John Lotulelei

No. 46, 47, 53, 55, 58
- Position: Linebacker

Personal information
- Born: December 4, 1991 (age 34) Kihei, Hawaii, U.S.
- Listed height: 5 ft 11 in (1.80 m)
- Listed weight: 235 lb (107 kg)

Career information
- High school: Wailuku (HI) Baldwin
- College: UNLV
- NFL draft: 2013: undrafted

Career history
- Seattle Seahawks (2013); Jacksonville Jaguars (2013–2015); Oakland Raiders (2015); Dallas Cowboys (2017)*; San Diego Fleet (2019);
- * Offseason or practice squad member only

Career NFL statistics
- Total tackles: 12
- Forced fumbles: 1
- Stats at Pro Football Reference

= John Lotulelei =

American football player (born 1991)

John Taufa Lotulelei (born December 4, 1991) is an American former professional football player who was a linebacker in the National Football League (NFL). He played college football for the UNLV Rebels.

==Early life==
Lotulelei attended Henry Perrine Baldwin High School. He accepted a football scholarship from UNLV.

==Professional career==

Pre-draft measurables
| Height | Weight | Arm length | Hand span | 40-yard dash | 10-yard split | 20-yard split | 20-yard shuttle | Three-cone drill | Vertical jump | Broad jump | Bench press |
| 5 ft 11+3⁄8 in (1.81 m) | 233 lb (106 kg) | 32+3⁄8 in (0.82 m) | 10+5⁄8 in (0.27 m) | 4.84 s | 1.66 s | 2.78 s | 4.30 s | 6.91 s | 35.5 in (0.90 m) | 9 ft 9 in (2.97 m) | 25 reps |
All values from NFL Combine

===Seattle Seahawks===
Lotulelei was signed as an undrafted free agent by the Seattle Seahawks after the 2013 NFL draft on April 27.

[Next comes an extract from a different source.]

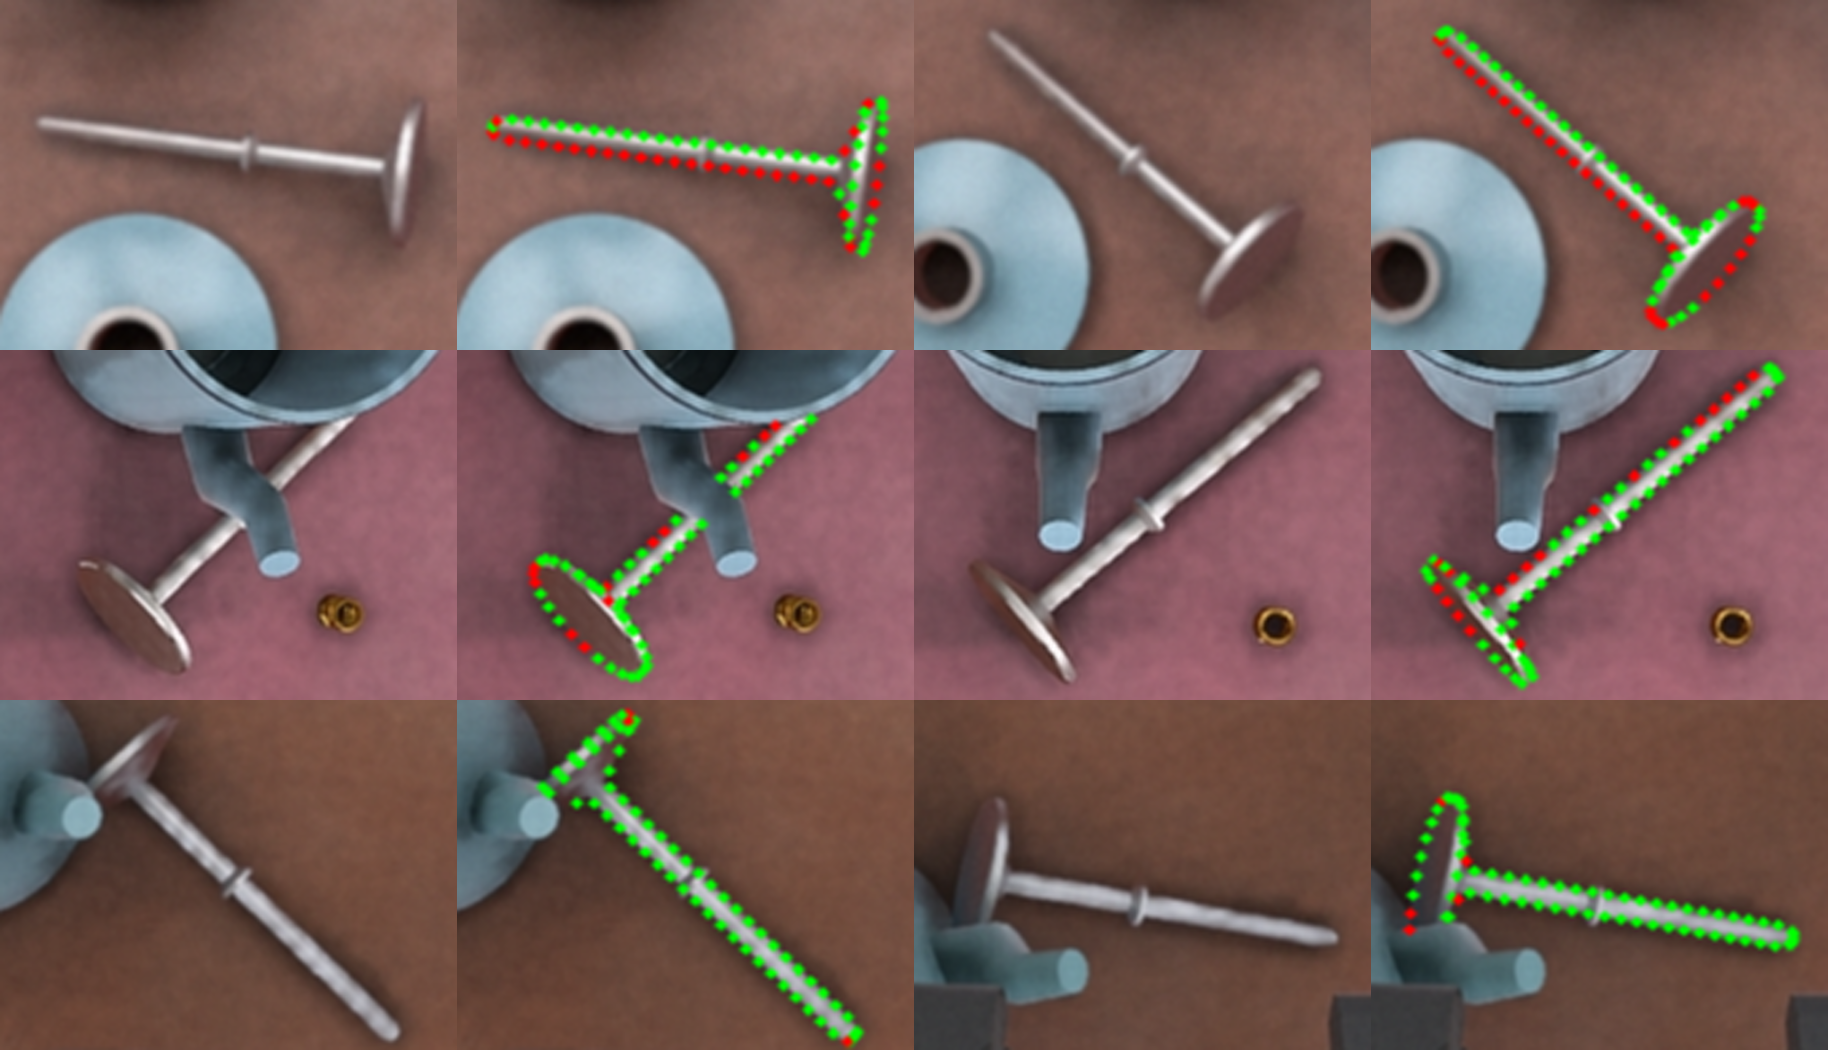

On October 2, 2013, Lotulelei was released by the Seahawks to make room for quarterback B. J. Daniels. Lotulelei made Seattle's 53-man roster as an undrafted free agent from UNLV and had played in two games, making three tackles overall. Seattle paid Lotulelei a signing bonus of $25,000 last spring, the highest given to any undrafted free agent, and Lotulelei was an early training camp standout.

===Jacksonville Jaguars===
On October 3, 2013, Lotulelei was claimed off waivers by the Jacksonville Jaguars. He was waived/injured on August 2, 2014 and was subsequently placed on injured reserve. On August 3, 2014, he was placed on injured reserve. On October 10, 2015, he was waived. On October 12, 2015, he was placed on injured reserve. On October 16, 2015, he was waived from injured reserve.

===Oakland Raiders===
On November 25, 2015, Lotulelei was signed to the Raiders' practice squad. On December 23, 2015, the Oakland Raiders promoted Lotulelei to the 53 man roster and placed defensive end Mario Edwards Jr. on the Injured Reserve.

On September 3, 2016, Lotulelei was released by the Raiders as part of final roster cuts.

===Dallas Cowboys===
On January 3, 2017, Lotulelei signed a reserve/future contract with the Dallas Cowboys. He was waived/injured on August 25, 2017 and placed on injured reserve.

===San Diego Fleet===
On November 9, 2018, Lotulelei signed with the San Diego Fleet of the Alliance of American Football (AAF). The league ceased operations in April 2019.

===The Spring League===
Lotulelei was selected by the Jousters of The Spring League during its player selection draft on October 12, 2020.

==Personal life==
Lotulelei is the cousin of defensive tackle Star Lotulelei, who was selected in the first round of the 2013 NFL draft, playing for the Carolina Panthers and Buffalo Bills.